サッカーの“なでしこ”にもあった。南ア戦での途中で引き分けを指示した−1位で通過スると次戦が長距離移動先
となることから、というのが理由だったと監督は明らかにしている。失格にならなかったのだからいいものとはいえ?
「お互いに対戦相手を尊重してルールを守り、勝利に向けて最善を尽くす」という、フェアプレーの精神こそ求められ
ているのではないか。⇒先頭へ
◆“栄 光”第28号(’12.9.15)
「最大の強みは正確さである。勝負にこだわるより、将棋と突きつめようとする姿勢である。」この言葉は長年
のライバルの佐藤康光王将が、将棋界のタイトル王の羽生善治への評価である。これは、このたびの棋聖戦で勝利
し、史上最多81期目のタイトルを獲得し、将棋界に一つの金字塔を打ち立てたとこのことである。

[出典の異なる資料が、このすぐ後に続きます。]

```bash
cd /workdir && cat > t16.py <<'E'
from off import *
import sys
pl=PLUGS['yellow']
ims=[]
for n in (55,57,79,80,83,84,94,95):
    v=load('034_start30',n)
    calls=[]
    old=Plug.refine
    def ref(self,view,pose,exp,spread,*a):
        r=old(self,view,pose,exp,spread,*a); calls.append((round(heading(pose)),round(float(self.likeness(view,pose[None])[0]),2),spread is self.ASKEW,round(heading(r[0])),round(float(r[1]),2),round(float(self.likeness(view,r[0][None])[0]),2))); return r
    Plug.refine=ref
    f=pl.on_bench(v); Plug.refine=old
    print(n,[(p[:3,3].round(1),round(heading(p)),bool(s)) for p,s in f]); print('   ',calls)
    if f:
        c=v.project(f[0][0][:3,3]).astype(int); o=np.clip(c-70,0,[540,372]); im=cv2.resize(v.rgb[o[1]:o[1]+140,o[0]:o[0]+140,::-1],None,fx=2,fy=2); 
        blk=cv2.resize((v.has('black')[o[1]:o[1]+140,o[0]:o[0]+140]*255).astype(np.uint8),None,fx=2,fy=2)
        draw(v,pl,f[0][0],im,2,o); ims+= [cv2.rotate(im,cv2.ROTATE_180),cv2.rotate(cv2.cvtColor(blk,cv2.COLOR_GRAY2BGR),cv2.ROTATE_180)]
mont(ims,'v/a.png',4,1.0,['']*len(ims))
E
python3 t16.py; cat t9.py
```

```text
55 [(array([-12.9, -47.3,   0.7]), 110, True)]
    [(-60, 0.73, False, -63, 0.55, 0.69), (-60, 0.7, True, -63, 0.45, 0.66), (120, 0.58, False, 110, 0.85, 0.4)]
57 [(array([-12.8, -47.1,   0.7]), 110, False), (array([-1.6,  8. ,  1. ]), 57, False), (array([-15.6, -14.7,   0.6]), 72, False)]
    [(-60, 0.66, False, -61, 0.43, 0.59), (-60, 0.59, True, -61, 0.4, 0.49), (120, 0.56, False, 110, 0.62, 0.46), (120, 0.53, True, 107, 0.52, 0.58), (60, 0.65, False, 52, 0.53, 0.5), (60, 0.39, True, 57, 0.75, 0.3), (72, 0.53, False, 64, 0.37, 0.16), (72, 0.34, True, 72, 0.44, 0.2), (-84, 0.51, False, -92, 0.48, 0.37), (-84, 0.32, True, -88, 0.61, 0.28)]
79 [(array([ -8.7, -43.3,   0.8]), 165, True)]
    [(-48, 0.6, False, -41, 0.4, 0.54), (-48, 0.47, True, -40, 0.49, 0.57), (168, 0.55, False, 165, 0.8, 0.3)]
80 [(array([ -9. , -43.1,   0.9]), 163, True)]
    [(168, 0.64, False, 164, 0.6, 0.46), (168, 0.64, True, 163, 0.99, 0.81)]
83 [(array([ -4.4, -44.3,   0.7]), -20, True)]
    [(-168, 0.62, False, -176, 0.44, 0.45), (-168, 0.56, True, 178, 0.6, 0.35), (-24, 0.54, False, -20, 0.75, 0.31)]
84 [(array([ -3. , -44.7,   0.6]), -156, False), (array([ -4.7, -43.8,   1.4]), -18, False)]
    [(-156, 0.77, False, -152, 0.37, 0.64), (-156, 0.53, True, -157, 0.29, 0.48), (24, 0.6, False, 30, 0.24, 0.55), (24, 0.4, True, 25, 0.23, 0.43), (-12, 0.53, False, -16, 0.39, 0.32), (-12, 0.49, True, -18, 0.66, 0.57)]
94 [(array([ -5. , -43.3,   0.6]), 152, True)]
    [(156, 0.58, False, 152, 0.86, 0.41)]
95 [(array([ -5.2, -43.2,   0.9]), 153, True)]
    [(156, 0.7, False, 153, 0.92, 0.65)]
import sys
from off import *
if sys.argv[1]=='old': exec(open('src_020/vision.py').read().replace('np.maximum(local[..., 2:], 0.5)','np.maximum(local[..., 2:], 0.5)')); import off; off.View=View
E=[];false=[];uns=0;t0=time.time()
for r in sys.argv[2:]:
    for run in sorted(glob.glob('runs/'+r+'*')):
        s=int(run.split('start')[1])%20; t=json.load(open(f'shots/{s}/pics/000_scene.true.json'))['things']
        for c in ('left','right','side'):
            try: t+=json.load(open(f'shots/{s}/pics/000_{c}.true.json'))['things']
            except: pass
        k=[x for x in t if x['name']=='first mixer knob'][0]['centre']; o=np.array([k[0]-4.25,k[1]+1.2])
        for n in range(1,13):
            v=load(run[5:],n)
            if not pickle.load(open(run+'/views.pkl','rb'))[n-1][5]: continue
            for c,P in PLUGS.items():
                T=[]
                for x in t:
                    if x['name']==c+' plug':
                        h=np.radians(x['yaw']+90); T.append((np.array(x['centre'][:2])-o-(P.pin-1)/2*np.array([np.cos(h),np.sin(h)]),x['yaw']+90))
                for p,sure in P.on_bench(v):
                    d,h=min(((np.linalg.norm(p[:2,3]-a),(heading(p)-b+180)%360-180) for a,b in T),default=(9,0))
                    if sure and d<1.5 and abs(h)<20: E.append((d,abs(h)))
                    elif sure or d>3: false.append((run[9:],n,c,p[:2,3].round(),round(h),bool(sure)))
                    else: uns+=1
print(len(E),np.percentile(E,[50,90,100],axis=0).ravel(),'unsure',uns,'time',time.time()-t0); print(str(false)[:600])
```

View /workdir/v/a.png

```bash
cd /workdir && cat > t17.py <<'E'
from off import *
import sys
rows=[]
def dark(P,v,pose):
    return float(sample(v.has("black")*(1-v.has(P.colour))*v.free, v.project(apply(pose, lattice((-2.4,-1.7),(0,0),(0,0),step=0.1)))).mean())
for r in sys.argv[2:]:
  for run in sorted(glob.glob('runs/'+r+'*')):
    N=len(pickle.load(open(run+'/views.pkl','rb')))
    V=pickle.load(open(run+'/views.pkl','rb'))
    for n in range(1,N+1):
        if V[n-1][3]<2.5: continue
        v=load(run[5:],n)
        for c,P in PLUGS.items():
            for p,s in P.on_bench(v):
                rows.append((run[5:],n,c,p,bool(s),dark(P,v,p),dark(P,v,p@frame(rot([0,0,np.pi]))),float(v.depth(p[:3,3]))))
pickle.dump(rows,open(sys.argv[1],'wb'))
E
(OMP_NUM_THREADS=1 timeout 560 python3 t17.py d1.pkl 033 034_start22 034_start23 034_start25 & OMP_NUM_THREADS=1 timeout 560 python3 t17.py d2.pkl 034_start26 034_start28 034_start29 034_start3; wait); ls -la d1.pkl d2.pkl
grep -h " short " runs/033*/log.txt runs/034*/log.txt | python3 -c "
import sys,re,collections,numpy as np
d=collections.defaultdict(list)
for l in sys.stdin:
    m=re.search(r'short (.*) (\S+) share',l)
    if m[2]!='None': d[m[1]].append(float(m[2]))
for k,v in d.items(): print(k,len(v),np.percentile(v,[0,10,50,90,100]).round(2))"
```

羽生は特定の得意戦法を持たないオールランドプレーヤーで、常に新構想をもって対局に臨んでいるといわれて
いる。「将棋は研究していても指してみないとわからないことがあり、実践の中で考えてみることが一番の研究に
になる」と語っている。
野球に関していえば、野球の父といわれるかの有名な飛田穂州が、“優勝の秘伝は”とは、と問われて、「・・・
今まではっきりした答えを出した者はいない。高校野球を長い間見てきて、大型打線とか大物打ちぞろいとうわさ
されたチームにかつての優勝者は出ていない。華麗な守備を高く買われていたチームもまた存外もろく負けている。
大型打線には穴があり、華麗に見える守備には確実性がない。優勝したチームには論外なく地味で野球の“いろは”
をしっかりのみこんだチームに限られているといってよい」と答えている。
どんな競技、勝負の世界であっても、勝利の根源は「確実さ、正確さ、突きつめようとする姿勢」にあることを
示唆しているように思われる。このことは人生にとっても一つの大きな教訓といえるのではないだろうか。
⇒先頭へ
◆“栄 光”第27号(’12.2.12)
「絆」(きずな)とは断つにしのび難い恩愛とか、離れがたい情実ということである。
この文字が言葉となり活字となって、人々のなかに深く刻み込まれたこの一年だった。
3.11東日本大震災の地震・津波、加えて原発事故という未曾有の大震災からの、私たちのとった行動である。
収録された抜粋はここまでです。